来访者心里暗暗地数着那件干净的白色制服上的纽扣,因为他不知道是否应该用刚才那种结结巴巴的方式重复自己的回答。
“我找谁?找格伯特。圣格伯特。我找欧里亚克的圣格伯特,教皇西尔维斯特。或者,奥托,皇帝奥托三世。”
拳击手抬了抬眉毛,他感觉有些吃惊,他感觉一点儿也不吃惊。他见多识广,见怪不怪。他微微一笑,笑得恰到好处。
“稍等,他马上就来。”
他手指着另一杯咖啡,杯子满满的,就在桌子的另一头。杯中的热饮咝咝地冒着热气。他的意思是,圣格伯特·马尔加正在冒热气,他很快就会从那个魔杯里出来。这就是那个坏脾气医生想说的话,他已经烦透了病人们的怪异行为。咖啡在等候那个缺席的人,照此说,那个假正经的大叔很快就会回到我们中来。那个拳击手甚至还有意无意地指了指门口的那把椅子。或许,他在邀请病人坐下;或许,他根本没有邀请病人坐下。多米尼克站在门口,15分钟是那么的漫长。他没有兴趣跟别人聊天,跟别人吵架,他什么事情都不想做。他刚想离开,马尔加此时却出现了。他扭动着肥胖的身体,一脸的春风,衣服的下摆在身后欢快地飘动。然而,他那张苍白的面孔却因为脸上的胡须而显得阴影斑驳,而且,他下巴颏儿上那几根稀疏的胡子向上方延绵,跟脸颊两侧的络腮胡子连成一片,看上去倒像是一块黑色的绷带。
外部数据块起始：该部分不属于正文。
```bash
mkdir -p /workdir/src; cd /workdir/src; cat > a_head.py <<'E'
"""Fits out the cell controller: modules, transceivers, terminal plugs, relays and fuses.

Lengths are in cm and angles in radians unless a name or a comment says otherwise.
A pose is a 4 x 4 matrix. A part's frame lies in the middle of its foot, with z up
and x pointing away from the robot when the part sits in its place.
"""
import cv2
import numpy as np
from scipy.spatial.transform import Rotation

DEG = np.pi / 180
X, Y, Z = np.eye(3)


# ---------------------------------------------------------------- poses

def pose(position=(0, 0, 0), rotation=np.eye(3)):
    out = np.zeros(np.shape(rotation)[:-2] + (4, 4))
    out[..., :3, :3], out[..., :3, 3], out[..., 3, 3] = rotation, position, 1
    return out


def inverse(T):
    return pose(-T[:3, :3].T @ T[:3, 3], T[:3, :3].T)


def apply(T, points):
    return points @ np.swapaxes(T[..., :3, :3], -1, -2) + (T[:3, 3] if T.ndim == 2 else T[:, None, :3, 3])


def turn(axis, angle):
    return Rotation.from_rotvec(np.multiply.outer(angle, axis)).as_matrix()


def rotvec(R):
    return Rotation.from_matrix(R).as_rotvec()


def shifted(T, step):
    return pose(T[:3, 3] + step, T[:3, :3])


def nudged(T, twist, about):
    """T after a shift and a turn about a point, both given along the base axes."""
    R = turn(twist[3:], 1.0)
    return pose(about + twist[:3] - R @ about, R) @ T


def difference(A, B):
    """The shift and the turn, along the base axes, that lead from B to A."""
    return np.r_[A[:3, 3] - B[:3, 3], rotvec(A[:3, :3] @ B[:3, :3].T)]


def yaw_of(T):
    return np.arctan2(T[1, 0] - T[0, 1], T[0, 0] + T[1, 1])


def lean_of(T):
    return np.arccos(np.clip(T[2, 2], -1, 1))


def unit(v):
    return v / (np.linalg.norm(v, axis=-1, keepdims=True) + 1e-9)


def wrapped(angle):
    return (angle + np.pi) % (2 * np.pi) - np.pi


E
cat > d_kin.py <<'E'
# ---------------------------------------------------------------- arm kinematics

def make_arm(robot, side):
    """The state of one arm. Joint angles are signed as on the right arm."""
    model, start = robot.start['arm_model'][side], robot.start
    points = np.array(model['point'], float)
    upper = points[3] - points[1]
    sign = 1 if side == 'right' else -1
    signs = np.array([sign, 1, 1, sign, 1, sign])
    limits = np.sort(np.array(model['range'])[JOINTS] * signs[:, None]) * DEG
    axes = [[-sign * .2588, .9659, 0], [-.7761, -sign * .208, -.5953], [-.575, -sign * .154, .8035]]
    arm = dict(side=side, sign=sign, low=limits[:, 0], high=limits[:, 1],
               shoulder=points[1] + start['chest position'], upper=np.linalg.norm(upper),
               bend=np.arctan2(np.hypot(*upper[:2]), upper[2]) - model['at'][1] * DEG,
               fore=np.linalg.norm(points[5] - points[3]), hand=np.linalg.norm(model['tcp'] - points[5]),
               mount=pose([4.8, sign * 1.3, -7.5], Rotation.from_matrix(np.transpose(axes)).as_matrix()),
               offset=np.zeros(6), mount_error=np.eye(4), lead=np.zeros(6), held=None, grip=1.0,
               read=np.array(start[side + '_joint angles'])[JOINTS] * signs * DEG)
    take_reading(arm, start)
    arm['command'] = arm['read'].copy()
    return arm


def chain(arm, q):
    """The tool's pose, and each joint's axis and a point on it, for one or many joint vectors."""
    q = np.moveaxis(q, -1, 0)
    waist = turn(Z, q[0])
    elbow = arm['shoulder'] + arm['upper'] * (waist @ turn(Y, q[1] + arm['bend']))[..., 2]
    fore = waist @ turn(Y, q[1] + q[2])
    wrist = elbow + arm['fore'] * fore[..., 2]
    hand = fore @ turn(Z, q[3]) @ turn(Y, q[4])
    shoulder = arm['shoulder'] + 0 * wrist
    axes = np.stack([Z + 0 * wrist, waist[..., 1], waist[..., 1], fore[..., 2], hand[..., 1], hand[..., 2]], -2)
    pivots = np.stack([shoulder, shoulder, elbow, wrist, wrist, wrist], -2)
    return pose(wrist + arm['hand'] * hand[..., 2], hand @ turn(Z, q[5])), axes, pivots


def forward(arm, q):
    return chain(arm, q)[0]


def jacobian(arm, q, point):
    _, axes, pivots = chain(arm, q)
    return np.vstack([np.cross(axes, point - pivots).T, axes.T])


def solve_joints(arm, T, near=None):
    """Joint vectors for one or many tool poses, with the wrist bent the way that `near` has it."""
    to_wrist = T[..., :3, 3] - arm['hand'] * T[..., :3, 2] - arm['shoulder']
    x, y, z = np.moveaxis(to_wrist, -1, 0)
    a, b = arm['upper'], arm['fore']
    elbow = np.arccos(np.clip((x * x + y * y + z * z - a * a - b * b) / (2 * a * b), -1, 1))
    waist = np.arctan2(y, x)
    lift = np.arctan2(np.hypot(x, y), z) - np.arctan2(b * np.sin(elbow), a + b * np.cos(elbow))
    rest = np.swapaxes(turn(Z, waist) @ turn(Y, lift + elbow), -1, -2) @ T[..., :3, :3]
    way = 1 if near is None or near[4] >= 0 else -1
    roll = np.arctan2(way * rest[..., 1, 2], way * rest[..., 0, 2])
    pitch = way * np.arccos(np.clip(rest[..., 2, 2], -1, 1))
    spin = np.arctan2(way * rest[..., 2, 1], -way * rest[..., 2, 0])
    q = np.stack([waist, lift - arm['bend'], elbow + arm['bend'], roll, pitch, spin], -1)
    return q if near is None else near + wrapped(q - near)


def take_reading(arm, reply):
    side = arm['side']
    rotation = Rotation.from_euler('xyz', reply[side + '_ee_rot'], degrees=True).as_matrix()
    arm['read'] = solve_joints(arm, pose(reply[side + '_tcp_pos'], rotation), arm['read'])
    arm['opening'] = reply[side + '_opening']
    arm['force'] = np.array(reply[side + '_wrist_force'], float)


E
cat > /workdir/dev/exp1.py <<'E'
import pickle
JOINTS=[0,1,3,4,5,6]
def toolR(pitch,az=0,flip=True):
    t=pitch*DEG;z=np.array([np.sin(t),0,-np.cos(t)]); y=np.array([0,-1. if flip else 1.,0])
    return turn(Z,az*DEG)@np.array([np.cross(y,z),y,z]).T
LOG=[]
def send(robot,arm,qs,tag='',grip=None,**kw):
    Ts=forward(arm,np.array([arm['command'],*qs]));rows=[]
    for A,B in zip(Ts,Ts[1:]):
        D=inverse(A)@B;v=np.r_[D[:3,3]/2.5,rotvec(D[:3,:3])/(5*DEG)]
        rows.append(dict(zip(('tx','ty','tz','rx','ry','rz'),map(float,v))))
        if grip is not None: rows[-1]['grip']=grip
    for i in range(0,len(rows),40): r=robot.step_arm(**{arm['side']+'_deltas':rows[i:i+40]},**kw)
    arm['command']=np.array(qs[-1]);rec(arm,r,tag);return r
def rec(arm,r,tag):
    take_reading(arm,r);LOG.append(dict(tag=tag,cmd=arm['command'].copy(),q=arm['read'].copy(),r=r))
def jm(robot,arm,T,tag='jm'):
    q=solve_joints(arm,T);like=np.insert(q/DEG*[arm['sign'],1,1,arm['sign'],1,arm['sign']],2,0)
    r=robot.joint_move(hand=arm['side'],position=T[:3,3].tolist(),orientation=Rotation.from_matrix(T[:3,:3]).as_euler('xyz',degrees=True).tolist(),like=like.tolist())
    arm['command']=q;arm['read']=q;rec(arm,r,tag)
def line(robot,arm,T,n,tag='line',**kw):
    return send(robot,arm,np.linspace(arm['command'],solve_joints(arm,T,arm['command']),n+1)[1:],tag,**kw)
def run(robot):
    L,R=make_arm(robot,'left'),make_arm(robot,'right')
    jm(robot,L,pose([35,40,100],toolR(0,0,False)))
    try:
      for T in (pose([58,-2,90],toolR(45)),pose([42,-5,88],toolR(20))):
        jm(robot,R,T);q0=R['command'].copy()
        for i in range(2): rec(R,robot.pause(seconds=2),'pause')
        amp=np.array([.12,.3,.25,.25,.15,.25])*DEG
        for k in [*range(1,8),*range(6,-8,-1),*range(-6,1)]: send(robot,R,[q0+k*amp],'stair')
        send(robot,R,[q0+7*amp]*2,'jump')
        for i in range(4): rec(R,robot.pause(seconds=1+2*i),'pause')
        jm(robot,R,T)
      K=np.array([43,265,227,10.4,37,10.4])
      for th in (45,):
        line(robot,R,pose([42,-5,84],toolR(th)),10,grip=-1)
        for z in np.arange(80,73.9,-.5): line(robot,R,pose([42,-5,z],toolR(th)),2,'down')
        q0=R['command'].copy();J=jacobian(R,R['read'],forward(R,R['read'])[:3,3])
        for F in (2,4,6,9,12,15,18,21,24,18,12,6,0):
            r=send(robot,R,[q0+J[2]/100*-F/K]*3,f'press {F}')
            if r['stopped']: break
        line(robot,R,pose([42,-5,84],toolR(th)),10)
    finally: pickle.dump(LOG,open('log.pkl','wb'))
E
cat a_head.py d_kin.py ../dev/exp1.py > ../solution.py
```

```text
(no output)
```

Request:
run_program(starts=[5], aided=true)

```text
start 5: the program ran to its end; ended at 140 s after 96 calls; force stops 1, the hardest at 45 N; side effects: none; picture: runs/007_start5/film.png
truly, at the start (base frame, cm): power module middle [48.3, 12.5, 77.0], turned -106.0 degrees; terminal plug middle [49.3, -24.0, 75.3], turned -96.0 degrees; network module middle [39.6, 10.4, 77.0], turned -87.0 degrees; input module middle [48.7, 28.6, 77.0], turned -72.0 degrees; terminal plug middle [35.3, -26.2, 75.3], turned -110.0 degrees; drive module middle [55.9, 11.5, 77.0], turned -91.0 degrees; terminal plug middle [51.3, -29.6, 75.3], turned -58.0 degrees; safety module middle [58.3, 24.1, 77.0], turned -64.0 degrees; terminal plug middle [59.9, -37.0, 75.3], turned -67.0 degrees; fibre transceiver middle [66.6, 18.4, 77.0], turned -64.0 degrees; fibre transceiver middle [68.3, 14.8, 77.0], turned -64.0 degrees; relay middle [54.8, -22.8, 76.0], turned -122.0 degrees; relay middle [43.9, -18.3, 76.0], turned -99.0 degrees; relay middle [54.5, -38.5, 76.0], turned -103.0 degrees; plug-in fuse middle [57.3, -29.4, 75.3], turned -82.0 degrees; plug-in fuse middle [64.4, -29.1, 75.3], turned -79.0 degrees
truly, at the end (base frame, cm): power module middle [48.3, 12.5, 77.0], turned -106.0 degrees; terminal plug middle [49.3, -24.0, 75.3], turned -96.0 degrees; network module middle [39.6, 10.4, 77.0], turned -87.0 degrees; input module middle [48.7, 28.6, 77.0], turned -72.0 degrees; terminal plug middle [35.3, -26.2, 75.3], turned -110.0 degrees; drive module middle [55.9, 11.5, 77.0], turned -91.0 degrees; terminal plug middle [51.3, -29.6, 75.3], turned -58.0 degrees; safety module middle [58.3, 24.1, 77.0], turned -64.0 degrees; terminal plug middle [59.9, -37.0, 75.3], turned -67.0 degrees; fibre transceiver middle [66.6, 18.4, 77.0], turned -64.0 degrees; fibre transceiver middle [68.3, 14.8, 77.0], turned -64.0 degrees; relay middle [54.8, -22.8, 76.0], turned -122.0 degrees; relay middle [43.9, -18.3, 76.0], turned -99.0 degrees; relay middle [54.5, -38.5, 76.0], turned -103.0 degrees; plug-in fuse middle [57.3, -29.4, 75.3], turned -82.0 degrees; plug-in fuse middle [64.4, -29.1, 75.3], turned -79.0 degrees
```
他刚才一阵风似的冲进房间,没有注意到任何人。他坐下,端起杯子,喝了一小口,然后把茶杯放回原处。
“你看,有人一直在等你。”那个男高音咕哝了一声,声音从报纸后面飘过来,他在看报。
“你看上去像一个浪漫派诗人,”托莱亚向医生发起了攻击,“像大逮捕之夜的十二月党人,也像巴勒莫的伯尔切斯库。像决斗前的普希金。”